После длительного и утомительного путешествия по шахтным выработкам мы, насквозь мокрые, уставшие и продрогшие, черные, как негры, поднялись наконец нагора, то есть на поверхность, и сразу же попали в объятья злого, насквозь пронизывающего ледяного ветра, который в несколько минут превратил нас в ледяных «черных человеков»... Но и в этой каторжной жизни заключенные инженеры сумели кое-что урвать для себя и построили прекрасную русскую баньку рядом с мехцехом. Она была с крышей засыпана снегом, и поэтому я ее и не заметил раньше. А банька была прелестная, с парилкой, с деревянным полком и березовыми вениками. После шахты помыться и попариться в такой баньке было неописуемым блаженством, омрачало только мыло – серое и вонючее. Надо сказать, что шахтная угольная пыль в комбинации с черной жижей очень прочно въедалась в кожу, и даже парилка была не в состоянии ее смыть, и мы так и ходили, как актеры в старые времена, с подведенными черным глазами.
С этого дня я начал осваивать свои обязанности инженера мехцеха, в которые входило составление электросхем установленного оборудования в шахте и на поверхности, проектирование различных приспособлений, облегчающих труд шахтеров, ведение различных журналов и книг по учету оборудования и, примерно раз в неделю, замер заземления в шахте специальным прибором. Это имело огромное значение, так как черная жижа в шахте служила прекрасным проводником электротока, и при малейшей неисправности изоляции кабелей или оборудования шахтеров убивало на месте, что и случалось довольно часто. И если все порученное мне я делал чисто формально – лишь бы, лишь бы, то к измерению заземления я относился очень серьезно, понимая, что моя небрежность может стоить кому-то жизни. Скучно и противно было ходить одному по бесконечным штрекам и по специальной методике измерять величину сопротивления заземления моторов и пускорегулирующей аппаратуры.

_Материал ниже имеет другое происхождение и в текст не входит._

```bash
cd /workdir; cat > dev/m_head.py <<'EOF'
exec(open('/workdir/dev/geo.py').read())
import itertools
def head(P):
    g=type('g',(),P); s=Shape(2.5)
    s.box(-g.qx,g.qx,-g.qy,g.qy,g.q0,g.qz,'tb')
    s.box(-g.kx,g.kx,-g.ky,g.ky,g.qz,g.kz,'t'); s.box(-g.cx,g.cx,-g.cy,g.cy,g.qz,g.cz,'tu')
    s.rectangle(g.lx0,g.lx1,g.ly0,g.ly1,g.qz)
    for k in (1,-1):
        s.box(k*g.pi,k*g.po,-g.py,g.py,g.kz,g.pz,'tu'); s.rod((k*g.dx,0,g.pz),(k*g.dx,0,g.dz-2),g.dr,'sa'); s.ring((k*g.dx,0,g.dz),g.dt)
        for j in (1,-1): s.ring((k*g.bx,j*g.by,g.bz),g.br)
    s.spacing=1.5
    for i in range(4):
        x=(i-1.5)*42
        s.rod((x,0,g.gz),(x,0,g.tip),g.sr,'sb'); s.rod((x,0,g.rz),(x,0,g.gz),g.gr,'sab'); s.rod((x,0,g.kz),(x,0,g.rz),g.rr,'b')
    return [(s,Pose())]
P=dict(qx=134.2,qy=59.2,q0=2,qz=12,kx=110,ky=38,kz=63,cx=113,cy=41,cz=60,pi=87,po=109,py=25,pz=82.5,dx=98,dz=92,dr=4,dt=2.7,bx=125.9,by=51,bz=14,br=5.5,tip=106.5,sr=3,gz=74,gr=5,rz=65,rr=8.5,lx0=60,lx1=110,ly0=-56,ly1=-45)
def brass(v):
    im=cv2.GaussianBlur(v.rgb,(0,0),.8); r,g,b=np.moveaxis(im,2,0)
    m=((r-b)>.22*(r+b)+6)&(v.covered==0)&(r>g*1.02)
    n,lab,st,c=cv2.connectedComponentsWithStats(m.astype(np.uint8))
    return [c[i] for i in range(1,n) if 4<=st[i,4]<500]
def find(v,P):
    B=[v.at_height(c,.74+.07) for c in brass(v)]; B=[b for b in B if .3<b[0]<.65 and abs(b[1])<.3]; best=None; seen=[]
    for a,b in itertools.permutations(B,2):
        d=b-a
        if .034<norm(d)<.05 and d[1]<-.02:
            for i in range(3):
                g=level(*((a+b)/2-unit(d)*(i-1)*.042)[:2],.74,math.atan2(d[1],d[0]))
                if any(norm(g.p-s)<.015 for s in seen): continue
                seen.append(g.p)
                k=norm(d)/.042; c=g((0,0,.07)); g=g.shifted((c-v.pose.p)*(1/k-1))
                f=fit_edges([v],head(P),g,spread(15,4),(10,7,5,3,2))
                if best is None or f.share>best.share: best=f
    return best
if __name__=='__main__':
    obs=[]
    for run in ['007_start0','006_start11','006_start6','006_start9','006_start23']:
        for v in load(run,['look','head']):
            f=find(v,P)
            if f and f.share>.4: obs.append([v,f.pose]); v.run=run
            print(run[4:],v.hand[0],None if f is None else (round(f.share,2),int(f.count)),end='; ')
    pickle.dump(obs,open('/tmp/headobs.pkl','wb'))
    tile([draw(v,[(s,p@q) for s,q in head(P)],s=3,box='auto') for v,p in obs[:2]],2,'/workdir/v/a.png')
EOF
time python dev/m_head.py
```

Дорогу в шахте освещала только небольшая лампочка, укрепленная на каске. Питалась лампочка от аккумулятора, прикрепленного к поясу куртки. Помню, как-то раз у меня неожиданно погасла лампочка, и я остался один в кромешной тьме и тишине. Откаточный штрек, по которому я шел, был длиной в несколько километров, а так как шахта только строилась, движения по штреку практически не было, и я уселся на рельсы и стал ждать попутчика. Ждать пришлось долго – часа два, и вот наконец вдали показался огонек, мерно покачивающийся в такт шагам шахтера. Чтобы человека не испугать своим внезапным появлением, хотя шахтера испугать практически невозможно, я все же подал голос. Человек настороженно остановился, спросил, откуда я, и только потом пошел со мной рядом до руддвора, где находилась клеть. Но эта темнота, тишина...
Через несколько дней в мехцехе появился еще один заключенный, инженер-механик, поляк из Варшавы – Антон Францевич Вальчек. Специалистом Вальчек был очень хорошим, великолепно чертил, по-русски говорил вполне прилично, правда, с неправильными ударениями и сильным акцентом. Срок Вальчек получил за создание и руководство антисоветской подпольной организацией в Польше. Наш гуманный Военный трибунал приговорил Вальчека к высшей мере – расстрелу, но приговор почему-то не утвердили и заменили смертную казнь десятилетним заключением в лагере строгого режима. Вальчек и в самом деле ненавидел все советское, большевиков особенно, но к нам, зыкам, относился терпимо. Он никак не мог понять нашего Сталина, который договорился с Германией поделить Польшу, государство славян, и с кем? – с Гитлером, арийцем и фашистом. И когда немецкие «юнкерсы» разрушали Варшаву, наша радиостанция «Коминтерн» выдавала немцам наводящие позывные, и это знали все поляки. Вальчек был твердо уверен, что расстрел шестнадцати тысяч польских офицеров в Катыни – дело рук советских органов. У нас с Вальчеком долго были очень хорошие отношения, даже товарищеские, но потом он повел себя по отношению ко мне не на должном уровне, и наши отношения стали прохладными, хотя до открытой ссоры дело не дошло.
В общем, через месяц я вполне акклиматизировался в мехцехе, хотя Юра Рябовичев ушел в другой лагерь и вмес то него пришли другие люди. Рабочие дни на шахте потекли один за другим, похожие, как стертые монеты, день прошел – все к смерти ближе, шутили мы частенько... Но, откровенно говоря, в мехцехе работать было несравненно легче, чем в шахте или даже на поверхности – долбить мерзлую землю ломом, мы всегда имели возможность кинуть чернуху – посидеть за столами, заваленными чертежами, и потолкать байки из прошлой, далекой и вольной жизни или лагерные романы. К нам частенько наведывались «вольноотпущенники» – так мы называли бывших заключенных, – это были зыки, закончившие срок и не имеющие права выезда из Воркуты.